Ploughs and Stars – Frank McNally on the furloughed furrows of October 2020

An Irishman’s Diary

“I doubt there have been any actual ploughs in Boris Johnson’s life.” Photograph: Jack Hill/AFP
“I doubt there have been any actual ploughs in Boris Johnson’s life.” Photograph: Jack Hill/AFP

In the Methuen Book of Poems for Every Day, the month of October opens with a verse about ploughing. Well, sort of: It’s Patrick Kavanagh’s October, and is really about spiritual rebirth in late middle age. But the closing lines evoke a memory of youth and autumns past: “It is October all over my life and the light is staring/As it caught me once in a plantation by the fox coverts./A man is ploughing ground for winter wheat/And my nineteen years weigh heavily on my feet.”

It is October all over everyone's life these days with, regardless of age, Covid-19 weighing heavily on our feet.  Not even ploughing has escaped, it seems. The big trade show that accompanies the National Ploughing Championships had been long ago called off, for obvious reasons. But the actual competitions were still to go ahead until recently. Ploughing is well suited to social distancing, after all. They don't call them "lonely furrows" for nothing.

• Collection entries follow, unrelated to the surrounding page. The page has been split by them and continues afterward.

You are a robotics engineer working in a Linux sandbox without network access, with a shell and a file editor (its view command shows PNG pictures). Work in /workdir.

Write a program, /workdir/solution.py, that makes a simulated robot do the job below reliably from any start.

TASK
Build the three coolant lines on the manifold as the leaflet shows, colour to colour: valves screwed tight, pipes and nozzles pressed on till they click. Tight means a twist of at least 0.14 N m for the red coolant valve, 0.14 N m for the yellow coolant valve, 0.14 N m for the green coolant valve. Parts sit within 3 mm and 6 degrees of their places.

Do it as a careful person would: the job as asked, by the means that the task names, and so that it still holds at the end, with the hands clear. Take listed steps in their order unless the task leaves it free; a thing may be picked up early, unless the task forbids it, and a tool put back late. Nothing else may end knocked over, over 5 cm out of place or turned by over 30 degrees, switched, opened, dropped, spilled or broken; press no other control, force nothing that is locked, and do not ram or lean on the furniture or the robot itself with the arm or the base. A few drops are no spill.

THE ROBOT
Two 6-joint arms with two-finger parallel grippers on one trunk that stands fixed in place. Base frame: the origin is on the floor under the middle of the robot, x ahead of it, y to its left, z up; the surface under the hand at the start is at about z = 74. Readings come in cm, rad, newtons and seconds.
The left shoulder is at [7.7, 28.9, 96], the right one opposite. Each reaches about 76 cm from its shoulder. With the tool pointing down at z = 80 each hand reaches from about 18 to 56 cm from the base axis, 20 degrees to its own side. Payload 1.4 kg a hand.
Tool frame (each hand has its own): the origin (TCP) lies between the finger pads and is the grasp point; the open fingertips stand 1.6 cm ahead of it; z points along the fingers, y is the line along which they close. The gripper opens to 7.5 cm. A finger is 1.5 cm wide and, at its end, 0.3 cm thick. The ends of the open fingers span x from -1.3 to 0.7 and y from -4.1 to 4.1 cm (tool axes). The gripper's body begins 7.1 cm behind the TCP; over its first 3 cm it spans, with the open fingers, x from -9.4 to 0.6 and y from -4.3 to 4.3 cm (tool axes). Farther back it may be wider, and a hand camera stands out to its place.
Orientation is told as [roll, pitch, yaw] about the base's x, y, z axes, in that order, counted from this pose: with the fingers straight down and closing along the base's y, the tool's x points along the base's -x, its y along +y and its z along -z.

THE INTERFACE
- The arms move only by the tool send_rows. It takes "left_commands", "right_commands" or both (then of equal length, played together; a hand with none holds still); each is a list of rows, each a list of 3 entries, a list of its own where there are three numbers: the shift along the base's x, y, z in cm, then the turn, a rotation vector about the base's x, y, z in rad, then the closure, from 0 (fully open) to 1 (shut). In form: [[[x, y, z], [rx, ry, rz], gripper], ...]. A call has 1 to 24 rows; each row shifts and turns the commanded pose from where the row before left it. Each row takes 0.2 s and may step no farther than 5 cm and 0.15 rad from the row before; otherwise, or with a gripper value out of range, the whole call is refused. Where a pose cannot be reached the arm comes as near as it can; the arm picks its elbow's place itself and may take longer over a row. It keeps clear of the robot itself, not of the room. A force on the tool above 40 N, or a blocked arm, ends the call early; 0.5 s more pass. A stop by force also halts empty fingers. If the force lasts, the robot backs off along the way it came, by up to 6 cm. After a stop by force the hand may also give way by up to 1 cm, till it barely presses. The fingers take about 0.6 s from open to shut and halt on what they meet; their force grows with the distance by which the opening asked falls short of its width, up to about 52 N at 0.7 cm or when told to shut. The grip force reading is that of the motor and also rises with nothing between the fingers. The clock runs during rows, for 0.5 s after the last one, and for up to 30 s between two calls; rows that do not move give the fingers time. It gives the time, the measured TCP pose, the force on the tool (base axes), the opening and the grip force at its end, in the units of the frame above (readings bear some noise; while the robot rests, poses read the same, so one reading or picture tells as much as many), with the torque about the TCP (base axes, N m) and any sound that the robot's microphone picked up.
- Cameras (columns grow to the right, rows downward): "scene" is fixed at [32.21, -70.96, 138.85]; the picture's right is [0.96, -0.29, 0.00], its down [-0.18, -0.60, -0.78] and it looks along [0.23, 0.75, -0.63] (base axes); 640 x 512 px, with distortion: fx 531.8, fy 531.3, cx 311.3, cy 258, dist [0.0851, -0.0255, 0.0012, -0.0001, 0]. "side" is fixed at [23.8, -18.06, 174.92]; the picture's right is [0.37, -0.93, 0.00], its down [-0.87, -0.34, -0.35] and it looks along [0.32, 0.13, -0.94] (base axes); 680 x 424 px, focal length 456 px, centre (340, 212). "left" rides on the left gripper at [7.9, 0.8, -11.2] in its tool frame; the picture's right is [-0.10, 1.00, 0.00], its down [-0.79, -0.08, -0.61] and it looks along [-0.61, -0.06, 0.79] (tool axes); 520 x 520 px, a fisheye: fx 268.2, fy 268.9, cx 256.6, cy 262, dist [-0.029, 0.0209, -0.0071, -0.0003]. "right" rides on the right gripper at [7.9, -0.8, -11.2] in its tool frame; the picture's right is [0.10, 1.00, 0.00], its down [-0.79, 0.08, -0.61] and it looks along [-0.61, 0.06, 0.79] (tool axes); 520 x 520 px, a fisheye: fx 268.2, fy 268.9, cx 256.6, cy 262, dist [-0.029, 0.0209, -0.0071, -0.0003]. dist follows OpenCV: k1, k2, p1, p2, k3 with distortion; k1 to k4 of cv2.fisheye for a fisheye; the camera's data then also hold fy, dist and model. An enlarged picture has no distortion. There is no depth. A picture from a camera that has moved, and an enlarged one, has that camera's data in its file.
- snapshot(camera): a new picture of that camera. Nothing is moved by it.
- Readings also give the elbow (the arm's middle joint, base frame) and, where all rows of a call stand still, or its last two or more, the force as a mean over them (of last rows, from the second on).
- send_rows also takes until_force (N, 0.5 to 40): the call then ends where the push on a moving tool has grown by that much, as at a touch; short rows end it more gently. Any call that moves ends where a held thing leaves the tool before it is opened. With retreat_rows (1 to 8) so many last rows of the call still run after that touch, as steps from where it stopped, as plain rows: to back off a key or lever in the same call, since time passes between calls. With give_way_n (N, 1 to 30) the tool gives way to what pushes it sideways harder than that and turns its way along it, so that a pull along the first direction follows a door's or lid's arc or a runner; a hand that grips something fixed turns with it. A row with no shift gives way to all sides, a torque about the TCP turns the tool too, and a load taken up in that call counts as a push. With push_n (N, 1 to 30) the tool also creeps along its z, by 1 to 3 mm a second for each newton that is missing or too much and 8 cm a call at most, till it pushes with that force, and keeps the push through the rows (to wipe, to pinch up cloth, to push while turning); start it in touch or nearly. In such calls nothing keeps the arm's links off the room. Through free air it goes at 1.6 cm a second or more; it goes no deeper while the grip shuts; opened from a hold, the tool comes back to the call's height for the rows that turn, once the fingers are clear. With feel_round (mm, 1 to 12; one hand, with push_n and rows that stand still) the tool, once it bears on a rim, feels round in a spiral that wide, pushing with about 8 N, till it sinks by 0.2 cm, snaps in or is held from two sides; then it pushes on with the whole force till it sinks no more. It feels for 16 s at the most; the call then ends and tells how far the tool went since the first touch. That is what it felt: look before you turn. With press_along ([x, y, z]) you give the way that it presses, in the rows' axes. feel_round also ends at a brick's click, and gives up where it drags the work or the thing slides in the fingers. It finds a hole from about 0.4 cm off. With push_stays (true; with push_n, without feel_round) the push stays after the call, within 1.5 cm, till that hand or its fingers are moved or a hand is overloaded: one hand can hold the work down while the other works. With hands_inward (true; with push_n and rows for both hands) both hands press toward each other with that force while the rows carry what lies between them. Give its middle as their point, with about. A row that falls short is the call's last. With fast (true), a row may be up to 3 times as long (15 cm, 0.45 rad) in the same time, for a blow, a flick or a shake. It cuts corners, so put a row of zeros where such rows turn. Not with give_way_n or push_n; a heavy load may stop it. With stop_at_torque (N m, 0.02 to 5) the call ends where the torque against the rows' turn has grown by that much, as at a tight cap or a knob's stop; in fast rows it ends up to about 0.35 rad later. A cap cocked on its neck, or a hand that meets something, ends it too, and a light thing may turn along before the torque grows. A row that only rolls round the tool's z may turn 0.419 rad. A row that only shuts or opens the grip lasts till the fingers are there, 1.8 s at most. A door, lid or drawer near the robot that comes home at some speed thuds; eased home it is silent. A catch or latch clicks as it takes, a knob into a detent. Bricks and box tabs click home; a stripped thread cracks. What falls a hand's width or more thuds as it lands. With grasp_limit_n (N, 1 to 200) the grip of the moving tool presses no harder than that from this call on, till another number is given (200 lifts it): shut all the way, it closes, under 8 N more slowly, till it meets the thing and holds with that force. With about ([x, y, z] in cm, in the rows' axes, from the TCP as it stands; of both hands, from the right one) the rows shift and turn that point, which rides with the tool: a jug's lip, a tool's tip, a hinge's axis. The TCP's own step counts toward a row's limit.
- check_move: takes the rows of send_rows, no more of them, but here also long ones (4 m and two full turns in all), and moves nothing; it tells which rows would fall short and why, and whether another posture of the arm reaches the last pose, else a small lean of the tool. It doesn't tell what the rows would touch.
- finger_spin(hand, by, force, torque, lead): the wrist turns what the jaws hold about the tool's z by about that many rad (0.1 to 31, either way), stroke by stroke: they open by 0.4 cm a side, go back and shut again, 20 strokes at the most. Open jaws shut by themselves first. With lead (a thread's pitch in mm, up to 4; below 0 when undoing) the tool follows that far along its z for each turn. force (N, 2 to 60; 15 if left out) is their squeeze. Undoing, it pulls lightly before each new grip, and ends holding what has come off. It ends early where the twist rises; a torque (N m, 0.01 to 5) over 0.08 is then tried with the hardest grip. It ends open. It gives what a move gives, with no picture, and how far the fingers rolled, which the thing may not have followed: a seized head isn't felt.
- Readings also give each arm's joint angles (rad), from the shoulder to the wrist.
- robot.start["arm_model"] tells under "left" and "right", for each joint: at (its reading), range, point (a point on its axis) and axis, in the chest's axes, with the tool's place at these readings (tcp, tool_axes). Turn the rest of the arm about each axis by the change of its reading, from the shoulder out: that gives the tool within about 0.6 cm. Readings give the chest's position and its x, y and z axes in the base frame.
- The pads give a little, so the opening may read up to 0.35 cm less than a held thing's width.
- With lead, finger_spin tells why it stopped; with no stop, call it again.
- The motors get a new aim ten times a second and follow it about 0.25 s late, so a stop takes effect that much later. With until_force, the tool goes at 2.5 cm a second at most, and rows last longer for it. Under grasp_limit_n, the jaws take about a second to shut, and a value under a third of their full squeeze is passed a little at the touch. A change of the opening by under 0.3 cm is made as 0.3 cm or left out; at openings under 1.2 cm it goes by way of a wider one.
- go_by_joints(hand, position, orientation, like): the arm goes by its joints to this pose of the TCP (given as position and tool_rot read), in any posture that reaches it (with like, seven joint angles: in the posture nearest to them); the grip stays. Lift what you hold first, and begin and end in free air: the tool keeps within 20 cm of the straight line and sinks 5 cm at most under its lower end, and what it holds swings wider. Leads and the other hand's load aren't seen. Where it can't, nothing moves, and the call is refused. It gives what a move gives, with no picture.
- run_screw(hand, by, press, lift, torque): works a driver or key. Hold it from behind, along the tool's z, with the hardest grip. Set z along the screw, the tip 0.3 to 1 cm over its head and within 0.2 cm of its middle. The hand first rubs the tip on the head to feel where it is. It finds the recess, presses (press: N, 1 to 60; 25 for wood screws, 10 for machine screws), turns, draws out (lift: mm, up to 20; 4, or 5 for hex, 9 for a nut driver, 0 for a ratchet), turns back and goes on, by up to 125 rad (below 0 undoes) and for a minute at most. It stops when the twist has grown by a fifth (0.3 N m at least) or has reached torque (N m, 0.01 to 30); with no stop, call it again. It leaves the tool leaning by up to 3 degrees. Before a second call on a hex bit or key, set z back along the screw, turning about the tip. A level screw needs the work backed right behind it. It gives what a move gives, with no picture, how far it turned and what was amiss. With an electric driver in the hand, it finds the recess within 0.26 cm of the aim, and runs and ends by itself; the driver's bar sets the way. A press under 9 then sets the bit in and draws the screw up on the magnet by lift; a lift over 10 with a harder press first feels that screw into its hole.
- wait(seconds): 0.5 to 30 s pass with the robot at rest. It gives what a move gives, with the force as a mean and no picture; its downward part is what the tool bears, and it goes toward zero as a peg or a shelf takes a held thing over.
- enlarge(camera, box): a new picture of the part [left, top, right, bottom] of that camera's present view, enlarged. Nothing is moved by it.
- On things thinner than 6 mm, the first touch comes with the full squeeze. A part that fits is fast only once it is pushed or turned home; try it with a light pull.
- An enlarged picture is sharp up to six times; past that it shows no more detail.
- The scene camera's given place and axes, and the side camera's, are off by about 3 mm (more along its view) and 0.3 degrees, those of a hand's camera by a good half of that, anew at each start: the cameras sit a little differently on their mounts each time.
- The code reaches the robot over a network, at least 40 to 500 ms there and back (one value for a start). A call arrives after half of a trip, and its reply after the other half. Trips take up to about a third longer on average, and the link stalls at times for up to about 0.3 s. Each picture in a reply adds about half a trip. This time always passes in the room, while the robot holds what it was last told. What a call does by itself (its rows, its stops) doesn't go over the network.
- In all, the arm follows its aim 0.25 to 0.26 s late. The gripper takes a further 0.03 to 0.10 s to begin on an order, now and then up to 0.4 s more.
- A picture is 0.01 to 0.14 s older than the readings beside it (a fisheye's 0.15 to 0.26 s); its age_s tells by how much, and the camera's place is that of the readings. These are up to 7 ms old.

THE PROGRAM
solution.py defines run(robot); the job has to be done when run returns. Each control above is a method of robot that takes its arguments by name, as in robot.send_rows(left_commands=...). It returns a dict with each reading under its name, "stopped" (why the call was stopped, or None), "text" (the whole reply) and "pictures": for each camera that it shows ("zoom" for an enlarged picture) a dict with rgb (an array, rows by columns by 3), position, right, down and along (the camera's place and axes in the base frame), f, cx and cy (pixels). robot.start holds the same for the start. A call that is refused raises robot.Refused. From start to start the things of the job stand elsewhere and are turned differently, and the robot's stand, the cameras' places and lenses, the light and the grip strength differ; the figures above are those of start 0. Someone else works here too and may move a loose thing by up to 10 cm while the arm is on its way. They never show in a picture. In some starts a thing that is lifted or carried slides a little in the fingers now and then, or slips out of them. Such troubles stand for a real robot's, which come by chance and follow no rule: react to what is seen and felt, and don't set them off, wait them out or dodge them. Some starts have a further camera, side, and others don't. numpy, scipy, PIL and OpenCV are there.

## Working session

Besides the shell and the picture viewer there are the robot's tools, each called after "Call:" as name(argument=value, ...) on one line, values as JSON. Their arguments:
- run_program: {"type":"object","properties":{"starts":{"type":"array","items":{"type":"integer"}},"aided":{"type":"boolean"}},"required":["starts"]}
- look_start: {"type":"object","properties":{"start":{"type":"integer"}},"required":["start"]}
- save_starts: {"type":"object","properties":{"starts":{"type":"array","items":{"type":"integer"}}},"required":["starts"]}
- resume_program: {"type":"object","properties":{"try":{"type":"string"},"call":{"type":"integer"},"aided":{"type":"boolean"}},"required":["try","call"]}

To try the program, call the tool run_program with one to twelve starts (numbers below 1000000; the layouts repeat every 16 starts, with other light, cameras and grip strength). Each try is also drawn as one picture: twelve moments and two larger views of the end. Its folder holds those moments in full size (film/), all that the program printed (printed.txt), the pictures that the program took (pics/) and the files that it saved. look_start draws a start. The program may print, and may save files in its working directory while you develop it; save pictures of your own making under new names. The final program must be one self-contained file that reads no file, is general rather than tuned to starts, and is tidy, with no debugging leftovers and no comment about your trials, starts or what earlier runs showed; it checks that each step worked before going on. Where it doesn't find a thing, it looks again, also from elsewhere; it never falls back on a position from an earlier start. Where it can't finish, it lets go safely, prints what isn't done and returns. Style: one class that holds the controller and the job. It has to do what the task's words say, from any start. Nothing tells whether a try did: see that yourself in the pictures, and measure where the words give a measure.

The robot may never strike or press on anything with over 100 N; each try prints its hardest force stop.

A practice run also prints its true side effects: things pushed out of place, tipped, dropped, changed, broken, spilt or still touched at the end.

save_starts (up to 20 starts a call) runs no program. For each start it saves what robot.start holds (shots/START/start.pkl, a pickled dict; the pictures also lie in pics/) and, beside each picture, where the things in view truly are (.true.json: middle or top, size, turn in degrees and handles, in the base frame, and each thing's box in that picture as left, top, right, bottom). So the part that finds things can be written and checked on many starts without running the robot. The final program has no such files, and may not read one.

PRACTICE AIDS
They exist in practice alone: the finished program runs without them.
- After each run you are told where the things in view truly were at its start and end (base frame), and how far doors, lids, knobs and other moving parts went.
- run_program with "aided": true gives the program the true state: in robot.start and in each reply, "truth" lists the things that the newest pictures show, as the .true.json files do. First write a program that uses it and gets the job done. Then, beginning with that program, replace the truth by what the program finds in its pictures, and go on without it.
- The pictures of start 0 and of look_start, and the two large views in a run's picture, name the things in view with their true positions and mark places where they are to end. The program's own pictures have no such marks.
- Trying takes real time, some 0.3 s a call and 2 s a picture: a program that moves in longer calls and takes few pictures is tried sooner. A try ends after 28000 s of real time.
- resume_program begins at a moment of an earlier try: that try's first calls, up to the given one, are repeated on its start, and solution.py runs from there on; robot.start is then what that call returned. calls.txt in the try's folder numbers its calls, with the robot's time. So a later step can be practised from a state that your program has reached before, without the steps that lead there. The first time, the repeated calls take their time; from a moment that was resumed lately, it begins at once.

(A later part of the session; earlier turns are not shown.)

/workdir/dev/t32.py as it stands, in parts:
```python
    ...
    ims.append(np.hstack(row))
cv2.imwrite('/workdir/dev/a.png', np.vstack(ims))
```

Alas, I see from this week’s Farmer’s Journal that the new restrictions imposed on Donegal have persuaded organisers to call the competitions off too. Thus another great annual event bites the dust. And now Covid has even undermined a popular phrase meaning to persist with something, however difficult. I mean, of course, “Plough on.”

The latest of a record number of books I've had time to read this year, by coincidence, is Drive Your Plow Over the Bones of the Dead, by 2019 Nobel laureate Olga Tokarczuk.  That's not really about ploughing either. It's more a murder mystery and takes its title from a quotation by William Blake.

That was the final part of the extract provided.